3

I say, for instance, with understatement ...

Ce n'est pas le travail qui manque !

... if I'm swamped or overwhelmed with things to do. I wonder if the same can be said for the following expression:

Ce n'est pas l'envie qui m'en manque, mais ...

Am I to take it that the speaker is actually keen to do something – rather than only moderately enthusiastic about it? Is this un understatement?

And one more thing:

Is it acceptable to drop « en »? What does it refer to, exactly?
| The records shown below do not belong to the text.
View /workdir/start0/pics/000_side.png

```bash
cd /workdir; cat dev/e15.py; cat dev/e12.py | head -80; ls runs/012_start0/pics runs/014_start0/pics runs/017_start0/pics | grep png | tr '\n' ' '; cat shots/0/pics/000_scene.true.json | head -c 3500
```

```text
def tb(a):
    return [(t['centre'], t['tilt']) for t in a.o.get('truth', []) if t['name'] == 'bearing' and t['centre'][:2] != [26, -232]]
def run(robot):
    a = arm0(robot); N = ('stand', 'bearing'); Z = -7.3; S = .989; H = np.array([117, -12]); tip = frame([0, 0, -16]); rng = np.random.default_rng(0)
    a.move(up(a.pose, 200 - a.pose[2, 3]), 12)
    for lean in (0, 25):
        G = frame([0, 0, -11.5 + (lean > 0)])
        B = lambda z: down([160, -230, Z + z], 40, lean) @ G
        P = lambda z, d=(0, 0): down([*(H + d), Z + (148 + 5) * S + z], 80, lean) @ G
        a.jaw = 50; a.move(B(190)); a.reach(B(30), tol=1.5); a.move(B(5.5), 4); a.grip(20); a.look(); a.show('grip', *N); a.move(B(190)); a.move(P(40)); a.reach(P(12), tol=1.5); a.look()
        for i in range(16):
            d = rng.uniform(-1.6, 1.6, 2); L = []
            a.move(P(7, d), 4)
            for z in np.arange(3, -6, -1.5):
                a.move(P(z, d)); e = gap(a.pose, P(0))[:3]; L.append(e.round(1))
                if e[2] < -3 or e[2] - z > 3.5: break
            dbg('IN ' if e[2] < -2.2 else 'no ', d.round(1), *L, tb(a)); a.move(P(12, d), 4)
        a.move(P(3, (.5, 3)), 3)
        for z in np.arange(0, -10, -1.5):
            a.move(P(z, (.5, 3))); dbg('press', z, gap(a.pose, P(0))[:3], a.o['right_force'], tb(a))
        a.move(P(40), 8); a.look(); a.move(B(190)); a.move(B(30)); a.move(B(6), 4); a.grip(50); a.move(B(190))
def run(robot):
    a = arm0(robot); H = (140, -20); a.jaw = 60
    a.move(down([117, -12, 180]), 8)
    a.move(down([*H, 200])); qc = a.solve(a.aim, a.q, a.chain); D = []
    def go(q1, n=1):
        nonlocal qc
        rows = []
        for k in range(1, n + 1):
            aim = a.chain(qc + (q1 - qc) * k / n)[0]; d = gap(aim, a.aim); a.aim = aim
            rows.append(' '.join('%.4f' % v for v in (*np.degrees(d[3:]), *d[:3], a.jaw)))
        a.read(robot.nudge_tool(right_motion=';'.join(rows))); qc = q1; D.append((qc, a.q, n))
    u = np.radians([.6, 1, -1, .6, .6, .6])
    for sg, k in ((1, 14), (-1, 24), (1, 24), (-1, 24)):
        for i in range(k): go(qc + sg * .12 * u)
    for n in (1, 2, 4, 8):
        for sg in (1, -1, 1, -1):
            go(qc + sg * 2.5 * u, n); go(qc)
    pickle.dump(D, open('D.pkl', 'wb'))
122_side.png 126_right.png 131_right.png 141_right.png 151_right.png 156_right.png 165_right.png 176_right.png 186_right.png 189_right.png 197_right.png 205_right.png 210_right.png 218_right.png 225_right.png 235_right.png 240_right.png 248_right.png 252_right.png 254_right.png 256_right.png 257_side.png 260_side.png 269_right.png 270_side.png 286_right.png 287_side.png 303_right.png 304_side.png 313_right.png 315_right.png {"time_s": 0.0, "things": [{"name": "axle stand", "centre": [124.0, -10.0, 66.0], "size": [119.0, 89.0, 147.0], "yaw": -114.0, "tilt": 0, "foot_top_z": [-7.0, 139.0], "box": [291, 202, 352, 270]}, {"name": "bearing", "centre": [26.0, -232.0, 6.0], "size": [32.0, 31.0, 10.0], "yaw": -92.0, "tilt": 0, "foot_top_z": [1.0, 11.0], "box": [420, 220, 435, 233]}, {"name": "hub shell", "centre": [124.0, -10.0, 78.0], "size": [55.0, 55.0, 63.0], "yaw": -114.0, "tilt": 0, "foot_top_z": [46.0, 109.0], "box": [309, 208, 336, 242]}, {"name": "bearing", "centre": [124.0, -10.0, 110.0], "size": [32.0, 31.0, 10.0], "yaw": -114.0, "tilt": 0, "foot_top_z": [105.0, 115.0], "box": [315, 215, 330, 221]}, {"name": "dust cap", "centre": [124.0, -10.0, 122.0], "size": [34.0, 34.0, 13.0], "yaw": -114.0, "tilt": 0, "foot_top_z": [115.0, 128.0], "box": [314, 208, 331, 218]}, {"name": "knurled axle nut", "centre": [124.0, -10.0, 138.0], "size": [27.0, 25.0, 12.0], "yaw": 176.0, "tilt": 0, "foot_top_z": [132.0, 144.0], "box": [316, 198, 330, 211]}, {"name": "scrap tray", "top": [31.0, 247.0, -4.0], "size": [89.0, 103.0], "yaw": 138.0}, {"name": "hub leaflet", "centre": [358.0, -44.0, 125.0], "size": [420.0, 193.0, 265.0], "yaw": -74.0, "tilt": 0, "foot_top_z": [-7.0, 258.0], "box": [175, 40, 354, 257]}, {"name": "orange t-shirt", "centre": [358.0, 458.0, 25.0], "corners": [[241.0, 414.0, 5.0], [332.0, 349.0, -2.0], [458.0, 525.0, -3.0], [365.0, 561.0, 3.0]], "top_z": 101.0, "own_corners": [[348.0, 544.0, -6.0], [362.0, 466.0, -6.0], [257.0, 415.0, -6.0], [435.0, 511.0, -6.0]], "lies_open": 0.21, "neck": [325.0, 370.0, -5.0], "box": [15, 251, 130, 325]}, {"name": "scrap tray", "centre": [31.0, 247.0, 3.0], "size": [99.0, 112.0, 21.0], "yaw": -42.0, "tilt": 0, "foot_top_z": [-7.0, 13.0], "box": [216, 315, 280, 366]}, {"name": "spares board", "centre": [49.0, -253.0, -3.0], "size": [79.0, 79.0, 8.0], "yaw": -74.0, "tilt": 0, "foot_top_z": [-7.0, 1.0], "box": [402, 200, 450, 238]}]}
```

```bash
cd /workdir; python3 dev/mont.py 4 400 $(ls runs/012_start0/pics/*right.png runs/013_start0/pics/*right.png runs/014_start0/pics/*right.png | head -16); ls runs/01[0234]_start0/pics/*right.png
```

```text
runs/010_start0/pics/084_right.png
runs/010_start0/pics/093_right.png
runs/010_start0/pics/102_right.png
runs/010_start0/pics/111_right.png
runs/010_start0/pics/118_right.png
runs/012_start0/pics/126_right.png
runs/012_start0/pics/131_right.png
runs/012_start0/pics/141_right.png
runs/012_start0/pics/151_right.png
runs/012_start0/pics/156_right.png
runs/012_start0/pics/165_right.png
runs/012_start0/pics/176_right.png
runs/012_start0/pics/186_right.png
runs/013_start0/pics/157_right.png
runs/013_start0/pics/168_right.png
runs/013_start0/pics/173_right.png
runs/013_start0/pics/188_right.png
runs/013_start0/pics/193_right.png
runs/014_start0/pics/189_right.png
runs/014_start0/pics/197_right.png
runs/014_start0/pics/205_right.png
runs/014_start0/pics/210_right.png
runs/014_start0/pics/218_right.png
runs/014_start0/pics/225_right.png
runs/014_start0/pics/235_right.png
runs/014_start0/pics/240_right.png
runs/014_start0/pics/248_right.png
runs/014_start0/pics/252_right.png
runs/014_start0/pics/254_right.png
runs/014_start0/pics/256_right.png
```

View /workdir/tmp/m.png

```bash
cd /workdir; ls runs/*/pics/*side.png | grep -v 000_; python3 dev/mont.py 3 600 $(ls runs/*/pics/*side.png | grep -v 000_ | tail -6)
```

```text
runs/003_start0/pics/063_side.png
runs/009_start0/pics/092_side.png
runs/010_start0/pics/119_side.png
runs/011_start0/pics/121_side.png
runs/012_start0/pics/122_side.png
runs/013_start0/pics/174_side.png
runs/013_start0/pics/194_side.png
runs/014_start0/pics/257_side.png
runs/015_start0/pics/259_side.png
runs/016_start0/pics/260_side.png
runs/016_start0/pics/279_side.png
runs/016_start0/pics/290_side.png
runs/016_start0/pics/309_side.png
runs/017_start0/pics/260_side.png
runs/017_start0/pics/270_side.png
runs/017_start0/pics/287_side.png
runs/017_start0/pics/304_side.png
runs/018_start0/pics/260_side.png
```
Does it come from « l'envie de ... »?

5

Yes, it is definitely an understatement: it means "I would REALLY like to do that, but I won't/I can't/I have a good reason not to".

Some examples I can think of: "Peux-tu venir chez moi demain soir ? -désolé, ce n'est pas l'envie qui m'en manque, mais je dois travailler"

Or, imagine a parent talking to a child who has done something wrong: "je ne vais pas te punir, mais ce n'est pas l'envie qui m'en manque, tu le mériterais".

For the second question: "ce n'est pas l'envie qui manque" can still be understood, but I personally think it is much less common (and maybe a bit more formal ?).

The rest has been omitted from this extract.